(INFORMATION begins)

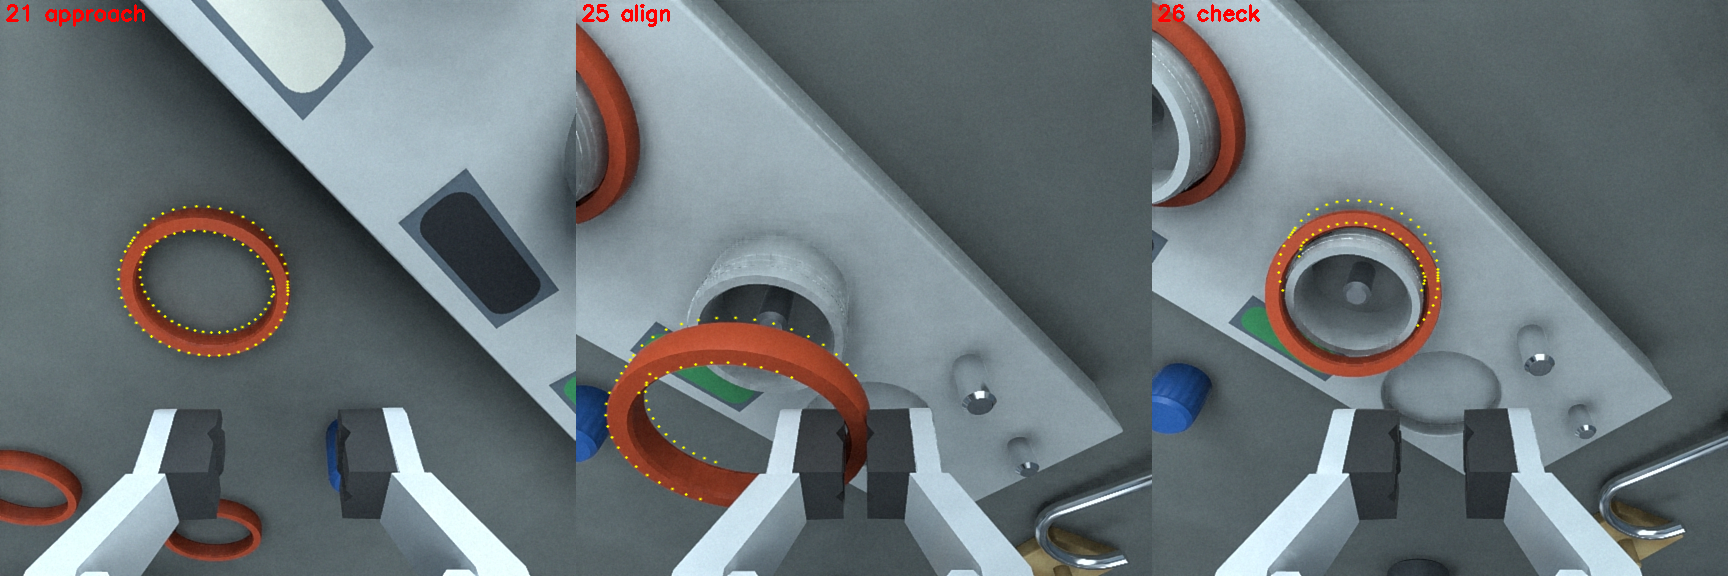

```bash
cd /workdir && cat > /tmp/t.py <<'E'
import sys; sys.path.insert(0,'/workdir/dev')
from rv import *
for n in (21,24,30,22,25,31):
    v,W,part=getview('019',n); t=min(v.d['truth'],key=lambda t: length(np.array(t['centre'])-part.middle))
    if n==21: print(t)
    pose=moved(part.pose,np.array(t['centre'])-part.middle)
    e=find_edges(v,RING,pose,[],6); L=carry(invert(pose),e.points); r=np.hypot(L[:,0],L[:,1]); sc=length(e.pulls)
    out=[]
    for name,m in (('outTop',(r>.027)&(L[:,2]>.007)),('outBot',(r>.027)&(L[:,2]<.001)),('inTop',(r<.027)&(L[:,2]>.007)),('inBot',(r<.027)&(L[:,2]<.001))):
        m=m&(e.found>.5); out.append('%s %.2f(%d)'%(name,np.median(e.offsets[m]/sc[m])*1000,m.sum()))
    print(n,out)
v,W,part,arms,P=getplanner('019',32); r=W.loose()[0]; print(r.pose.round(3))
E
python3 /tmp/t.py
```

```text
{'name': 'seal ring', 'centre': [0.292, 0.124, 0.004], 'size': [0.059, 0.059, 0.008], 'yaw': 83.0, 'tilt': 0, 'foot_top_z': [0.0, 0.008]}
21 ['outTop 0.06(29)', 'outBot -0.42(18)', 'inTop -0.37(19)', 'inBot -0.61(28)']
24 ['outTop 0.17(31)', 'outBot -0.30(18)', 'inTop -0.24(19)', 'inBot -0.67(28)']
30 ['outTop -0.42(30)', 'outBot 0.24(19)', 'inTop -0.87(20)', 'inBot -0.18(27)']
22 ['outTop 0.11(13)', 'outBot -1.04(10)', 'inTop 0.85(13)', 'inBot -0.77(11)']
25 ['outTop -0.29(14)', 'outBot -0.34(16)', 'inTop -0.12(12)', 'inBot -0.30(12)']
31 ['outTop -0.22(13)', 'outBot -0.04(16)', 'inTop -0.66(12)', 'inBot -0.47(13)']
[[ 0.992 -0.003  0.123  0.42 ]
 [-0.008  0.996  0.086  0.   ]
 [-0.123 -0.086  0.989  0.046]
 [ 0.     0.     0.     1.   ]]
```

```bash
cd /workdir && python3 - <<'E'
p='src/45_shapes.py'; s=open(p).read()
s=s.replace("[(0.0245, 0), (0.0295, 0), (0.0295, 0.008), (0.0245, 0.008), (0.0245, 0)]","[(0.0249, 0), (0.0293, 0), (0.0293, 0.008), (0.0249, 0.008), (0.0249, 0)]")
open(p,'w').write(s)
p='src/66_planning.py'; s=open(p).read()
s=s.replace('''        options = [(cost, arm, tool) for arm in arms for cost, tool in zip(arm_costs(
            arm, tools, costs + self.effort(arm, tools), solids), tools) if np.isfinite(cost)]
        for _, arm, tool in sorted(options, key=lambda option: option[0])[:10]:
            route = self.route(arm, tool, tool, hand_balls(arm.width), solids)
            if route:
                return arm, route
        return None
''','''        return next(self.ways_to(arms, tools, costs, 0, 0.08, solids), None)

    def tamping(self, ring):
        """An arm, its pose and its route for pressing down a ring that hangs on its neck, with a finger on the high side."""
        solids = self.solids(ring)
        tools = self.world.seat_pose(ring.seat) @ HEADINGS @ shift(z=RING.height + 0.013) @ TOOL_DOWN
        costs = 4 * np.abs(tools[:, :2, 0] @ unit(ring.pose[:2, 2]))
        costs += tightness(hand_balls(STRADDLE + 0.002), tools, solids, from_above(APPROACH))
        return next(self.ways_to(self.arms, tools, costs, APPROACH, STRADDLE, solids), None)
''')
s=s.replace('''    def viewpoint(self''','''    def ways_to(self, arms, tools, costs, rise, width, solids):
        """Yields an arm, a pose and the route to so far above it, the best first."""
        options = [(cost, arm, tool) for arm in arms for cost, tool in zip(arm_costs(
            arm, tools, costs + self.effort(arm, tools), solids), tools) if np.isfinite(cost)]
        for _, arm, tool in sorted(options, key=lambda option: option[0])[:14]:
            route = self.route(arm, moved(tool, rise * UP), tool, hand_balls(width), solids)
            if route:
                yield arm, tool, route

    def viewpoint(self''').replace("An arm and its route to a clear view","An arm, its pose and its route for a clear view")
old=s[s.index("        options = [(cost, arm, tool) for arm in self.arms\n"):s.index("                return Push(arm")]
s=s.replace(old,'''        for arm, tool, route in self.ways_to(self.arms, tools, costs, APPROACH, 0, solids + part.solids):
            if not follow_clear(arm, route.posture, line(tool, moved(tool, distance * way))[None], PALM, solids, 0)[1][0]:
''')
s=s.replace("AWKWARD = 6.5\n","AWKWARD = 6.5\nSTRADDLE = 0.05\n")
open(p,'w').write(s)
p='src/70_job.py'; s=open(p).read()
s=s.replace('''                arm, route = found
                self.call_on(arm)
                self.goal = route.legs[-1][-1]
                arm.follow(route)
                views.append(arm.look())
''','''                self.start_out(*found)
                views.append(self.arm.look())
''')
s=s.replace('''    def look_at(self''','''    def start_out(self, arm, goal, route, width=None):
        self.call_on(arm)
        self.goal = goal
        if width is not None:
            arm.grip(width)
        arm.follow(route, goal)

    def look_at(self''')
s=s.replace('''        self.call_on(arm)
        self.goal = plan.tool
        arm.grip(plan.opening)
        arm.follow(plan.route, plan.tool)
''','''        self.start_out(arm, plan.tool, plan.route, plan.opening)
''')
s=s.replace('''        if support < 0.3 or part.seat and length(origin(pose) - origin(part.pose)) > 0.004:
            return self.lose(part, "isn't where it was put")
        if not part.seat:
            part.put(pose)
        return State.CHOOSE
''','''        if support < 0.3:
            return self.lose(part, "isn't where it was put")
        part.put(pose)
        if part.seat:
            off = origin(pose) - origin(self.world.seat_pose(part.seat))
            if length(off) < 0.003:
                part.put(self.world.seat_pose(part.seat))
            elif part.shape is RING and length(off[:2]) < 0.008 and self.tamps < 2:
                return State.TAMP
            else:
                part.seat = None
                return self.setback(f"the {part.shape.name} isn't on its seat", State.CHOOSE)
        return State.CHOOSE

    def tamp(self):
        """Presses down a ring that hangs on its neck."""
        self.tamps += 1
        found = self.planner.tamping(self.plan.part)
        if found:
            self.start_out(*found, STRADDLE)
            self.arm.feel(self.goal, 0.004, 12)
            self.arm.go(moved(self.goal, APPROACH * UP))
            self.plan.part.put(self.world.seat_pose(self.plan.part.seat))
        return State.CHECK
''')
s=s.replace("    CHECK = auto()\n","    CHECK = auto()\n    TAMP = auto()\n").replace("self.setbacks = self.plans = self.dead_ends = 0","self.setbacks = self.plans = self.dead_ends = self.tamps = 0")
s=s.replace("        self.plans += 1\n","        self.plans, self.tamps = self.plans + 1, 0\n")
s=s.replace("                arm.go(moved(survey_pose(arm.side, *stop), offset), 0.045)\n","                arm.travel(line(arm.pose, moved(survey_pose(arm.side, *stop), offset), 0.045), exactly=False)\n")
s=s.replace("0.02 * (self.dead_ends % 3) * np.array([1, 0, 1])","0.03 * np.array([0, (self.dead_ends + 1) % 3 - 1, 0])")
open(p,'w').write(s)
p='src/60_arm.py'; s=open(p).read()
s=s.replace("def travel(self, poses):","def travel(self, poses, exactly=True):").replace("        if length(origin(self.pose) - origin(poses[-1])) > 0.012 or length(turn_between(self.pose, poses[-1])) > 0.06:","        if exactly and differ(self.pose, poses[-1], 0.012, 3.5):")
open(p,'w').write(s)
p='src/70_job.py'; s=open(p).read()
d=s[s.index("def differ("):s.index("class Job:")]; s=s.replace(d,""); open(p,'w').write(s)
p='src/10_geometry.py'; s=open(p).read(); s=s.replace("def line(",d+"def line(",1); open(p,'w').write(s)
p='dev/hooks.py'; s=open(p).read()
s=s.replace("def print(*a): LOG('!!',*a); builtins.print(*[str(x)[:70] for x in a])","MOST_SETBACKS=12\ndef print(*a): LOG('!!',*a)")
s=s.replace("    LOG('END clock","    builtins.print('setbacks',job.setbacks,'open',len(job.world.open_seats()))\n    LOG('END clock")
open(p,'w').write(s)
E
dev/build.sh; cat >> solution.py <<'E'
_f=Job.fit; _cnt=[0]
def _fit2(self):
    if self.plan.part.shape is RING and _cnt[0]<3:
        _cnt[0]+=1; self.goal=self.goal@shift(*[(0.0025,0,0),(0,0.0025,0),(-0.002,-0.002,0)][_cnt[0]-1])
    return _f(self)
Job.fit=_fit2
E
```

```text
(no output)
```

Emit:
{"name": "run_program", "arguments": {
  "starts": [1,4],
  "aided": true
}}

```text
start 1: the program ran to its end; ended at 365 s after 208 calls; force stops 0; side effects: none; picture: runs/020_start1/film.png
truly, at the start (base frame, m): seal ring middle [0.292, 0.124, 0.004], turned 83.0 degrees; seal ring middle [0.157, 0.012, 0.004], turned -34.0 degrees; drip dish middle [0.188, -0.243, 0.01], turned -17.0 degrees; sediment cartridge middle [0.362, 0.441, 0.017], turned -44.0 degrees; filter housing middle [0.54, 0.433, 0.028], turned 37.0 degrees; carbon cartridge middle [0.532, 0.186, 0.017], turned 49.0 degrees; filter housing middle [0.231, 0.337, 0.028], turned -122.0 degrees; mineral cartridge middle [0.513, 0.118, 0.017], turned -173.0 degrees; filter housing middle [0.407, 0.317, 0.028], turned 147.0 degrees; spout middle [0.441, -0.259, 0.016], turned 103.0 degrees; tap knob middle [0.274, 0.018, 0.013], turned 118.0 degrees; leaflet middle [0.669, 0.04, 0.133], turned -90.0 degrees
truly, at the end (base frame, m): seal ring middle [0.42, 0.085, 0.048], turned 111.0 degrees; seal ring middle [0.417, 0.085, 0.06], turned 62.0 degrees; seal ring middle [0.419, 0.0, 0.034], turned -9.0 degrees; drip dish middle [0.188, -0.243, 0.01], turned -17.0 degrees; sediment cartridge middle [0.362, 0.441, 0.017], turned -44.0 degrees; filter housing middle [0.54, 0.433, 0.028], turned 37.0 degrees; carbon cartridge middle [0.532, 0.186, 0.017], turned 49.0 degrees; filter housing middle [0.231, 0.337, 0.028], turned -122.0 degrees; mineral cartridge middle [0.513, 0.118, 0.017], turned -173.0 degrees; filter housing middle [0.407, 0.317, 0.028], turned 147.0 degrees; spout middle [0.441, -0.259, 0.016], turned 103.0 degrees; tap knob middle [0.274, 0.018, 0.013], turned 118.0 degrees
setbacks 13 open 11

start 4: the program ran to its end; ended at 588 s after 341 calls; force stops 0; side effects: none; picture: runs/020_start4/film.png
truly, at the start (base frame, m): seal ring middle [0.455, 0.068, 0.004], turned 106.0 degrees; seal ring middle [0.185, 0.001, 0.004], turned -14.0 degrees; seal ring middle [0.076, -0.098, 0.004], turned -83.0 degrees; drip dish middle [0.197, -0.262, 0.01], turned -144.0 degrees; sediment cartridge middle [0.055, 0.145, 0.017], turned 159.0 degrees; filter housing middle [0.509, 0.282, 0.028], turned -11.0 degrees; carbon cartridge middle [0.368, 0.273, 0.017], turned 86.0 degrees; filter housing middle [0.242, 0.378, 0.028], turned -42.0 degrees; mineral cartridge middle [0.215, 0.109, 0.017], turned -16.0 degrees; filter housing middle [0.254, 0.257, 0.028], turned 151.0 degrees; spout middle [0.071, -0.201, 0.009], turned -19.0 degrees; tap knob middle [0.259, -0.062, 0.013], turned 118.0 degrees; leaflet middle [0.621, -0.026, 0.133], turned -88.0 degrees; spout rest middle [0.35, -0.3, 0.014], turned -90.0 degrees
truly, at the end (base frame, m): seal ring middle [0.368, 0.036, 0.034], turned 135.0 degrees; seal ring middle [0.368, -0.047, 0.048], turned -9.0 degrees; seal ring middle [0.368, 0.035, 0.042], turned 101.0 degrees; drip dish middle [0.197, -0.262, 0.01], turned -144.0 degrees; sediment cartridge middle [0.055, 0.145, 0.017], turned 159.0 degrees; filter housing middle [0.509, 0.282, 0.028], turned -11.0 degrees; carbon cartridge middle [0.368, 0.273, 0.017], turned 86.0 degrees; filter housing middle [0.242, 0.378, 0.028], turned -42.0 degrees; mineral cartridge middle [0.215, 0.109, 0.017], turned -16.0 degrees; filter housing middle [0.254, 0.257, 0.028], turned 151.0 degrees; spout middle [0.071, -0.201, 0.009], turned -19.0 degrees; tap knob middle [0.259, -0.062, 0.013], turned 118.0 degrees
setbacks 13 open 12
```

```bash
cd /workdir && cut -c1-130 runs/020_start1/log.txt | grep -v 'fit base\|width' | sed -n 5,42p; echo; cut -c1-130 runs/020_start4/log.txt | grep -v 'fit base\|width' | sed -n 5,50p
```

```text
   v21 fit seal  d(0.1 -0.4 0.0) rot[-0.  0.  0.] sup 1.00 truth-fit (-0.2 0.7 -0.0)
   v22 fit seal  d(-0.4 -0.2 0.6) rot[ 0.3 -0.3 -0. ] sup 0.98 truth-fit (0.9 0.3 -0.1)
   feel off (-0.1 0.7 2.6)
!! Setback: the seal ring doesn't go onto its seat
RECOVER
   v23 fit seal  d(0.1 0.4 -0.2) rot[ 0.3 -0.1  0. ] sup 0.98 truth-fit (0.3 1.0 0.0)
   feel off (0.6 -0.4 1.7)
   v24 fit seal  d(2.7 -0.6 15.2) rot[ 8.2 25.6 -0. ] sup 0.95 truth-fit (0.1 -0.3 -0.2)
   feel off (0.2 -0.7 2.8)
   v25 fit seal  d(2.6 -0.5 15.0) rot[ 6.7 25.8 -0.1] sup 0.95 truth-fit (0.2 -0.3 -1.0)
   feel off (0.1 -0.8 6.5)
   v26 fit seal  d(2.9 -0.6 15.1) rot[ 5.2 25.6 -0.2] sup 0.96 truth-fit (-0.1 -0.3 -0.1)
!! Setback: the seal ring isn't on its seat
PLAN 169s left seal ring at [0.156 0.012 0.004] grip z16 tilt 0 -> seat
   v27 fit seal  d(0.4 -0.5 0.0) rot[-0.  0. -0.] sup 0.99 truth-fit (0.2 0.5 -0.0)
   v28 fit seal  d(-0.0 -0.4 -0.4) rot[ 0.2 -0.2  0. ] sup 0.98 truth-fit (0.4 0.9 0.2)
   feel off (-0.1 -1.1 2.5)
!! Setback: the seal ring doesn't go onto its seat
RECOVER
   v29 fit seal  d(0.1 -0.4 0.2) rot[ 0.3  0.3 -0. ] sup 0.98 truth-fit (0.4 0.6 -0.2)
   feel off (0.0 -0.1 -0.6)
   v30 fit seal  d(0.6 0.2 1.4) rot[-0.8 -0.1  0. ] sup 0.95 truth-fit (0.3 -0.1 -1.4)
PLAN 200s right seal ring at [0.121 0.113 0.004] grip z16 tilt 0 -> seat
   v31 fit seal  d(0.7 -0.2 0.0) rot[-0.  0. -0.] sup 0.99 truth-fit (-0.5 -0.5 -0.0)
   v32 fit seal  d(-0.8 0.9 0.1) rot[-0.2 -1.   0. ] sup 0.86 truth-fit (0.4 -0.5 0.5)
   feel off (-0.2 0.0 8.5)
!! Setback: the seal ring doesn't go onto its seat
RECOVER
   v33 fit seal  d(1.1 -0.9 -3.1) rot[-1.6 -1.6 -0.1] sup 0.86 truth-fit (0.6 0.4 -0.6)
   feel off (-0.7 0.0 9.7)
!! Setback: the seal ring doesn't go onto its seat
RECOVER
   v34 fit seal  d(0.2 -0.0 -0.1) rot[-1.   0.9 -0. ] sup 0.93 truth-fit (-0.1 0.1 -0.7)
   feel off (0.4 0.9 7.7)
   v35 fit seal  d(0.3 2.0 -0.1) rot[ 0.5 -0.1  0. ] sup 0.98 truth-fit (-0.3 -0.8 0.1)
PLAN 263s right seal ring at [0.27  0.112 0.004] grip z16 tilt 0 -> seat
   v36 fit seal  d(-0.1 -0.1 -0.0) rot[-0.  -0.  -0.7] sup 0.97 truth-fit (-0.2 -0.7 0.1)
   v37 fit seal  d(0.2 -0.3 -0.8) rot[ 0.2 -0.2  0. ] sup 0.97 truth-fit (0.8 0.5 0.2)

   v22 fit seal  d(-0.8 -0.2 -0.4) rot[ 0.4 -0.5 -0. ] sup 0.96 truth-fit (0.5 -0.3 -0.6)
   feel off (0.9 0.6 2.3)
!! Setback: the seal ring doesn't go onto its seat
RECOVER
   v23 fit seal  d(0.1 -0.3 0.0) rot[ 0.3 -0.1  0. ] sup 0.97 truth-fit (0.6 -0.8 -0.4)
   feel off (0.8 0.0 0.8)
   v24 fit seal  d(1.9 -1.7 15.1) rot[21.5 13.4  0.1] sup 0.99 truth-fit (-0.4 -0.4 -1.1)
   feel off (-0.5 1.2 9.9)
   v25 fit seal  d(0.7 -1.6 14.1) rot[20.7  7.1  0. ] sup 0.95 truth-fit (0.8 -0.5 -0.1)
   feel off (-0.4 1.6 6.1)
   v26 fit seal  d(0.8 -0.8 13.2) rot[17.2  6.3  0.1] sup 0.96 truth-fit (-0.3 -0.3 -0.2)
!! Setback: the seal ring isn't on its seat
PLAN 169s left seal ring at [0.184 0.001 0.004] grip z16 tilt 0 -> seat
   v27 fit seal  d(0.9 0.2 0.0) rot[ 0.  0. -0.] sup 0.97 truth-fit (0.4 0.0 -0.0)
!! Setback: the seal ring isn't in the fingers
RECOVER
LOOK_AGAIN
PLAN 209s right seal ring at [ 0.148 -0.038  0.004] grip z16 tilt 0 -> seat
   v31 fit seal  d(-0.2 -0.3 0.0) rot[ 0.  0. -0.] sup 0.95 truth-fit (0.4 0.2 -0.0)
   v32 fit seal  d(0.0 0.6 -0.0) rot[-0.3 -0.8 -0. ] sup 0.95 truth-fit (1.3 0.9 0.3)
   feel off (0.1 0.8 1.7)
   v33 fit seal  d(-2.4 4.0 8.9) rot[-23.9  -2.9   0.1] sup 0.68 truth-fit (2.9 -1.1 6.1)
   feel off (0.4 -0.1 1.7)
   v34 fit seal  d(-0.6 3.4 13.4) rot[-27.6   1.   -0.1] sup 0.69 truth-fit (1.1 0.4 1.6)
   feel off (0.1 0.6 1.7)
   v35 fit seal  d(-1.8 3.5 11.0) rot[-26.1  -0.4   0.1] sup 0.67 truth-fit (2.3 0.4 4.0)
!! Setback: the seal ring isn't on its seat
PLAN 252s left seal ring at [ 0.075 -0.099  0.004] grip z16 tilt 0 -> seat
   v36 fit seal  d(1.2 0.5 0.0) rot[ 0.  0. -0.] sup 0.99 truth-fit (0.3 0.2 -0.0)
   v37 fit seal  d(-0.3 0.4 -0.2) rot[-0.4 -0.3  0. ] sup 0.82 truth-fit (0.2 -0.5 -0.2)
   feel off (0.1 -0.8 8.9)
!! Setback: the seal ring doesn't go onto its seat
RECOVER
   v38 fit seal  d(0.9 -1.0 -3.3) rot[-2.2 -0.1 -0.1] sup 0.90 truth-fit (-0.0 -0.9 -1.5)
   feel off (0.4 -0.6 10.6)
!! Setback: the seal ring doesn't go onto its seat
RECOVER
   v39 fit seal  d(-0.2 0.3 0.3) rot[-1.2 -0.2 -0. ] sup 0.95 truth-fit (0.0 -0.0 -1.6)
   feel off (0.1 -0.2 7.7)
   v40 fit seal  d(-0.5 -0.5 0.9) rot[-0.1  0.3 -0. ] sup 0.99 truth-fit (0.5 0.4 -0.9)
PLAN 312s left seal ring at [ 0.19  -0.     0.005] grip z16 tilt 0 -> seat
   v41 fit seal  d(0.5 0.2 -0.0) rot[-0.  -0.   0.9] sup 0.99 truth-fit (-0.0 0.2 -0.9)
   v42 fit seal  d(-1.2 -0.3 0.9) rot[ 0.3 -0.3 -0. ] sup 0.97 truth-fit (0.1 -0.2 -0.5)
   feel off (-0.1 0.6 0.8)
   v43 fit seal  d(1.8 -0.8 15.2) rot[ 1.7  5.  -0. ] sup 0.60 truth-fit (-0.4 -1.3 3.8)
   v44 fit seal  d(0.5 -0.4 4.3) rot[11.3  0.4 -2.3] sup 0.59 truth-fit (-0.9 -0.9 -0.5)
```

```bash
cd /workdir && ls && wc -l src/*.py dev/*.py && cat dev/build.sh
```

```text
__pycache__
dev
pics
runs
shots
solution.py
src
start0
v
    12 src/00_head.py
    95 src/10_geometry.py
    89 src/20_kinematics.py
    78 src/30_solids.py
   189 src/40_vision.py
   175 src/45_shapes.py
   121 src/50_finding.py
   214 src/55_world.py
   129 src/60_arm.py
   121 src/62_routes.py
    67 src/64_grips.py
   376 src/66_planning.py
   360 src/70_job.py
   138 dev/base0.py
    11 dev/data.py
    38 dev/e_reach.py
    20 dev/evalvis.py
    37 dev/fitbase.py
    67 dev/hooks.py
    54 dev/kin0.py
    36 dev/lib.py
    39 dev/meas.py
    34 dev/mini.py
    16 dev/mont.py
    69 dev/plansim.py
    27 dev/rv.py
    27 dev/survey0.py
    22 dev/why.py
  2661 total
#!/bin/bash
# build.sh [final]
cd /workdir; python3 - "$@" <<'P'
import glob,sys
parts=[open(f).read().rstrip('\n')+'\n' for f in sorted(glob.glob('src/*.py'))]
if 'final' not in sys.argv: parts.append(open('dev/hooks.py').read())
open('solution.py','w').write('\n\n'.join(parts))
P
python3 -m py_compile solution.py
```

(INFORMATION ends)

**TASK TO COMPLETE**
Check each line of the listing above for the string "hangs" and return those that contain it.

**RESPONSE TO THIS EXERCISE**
        """An arm, its pose and its route for pressing down a ring that hangs on its neck, with a finger on the high side."""
        """Presses down a ring that hangs on its neck."""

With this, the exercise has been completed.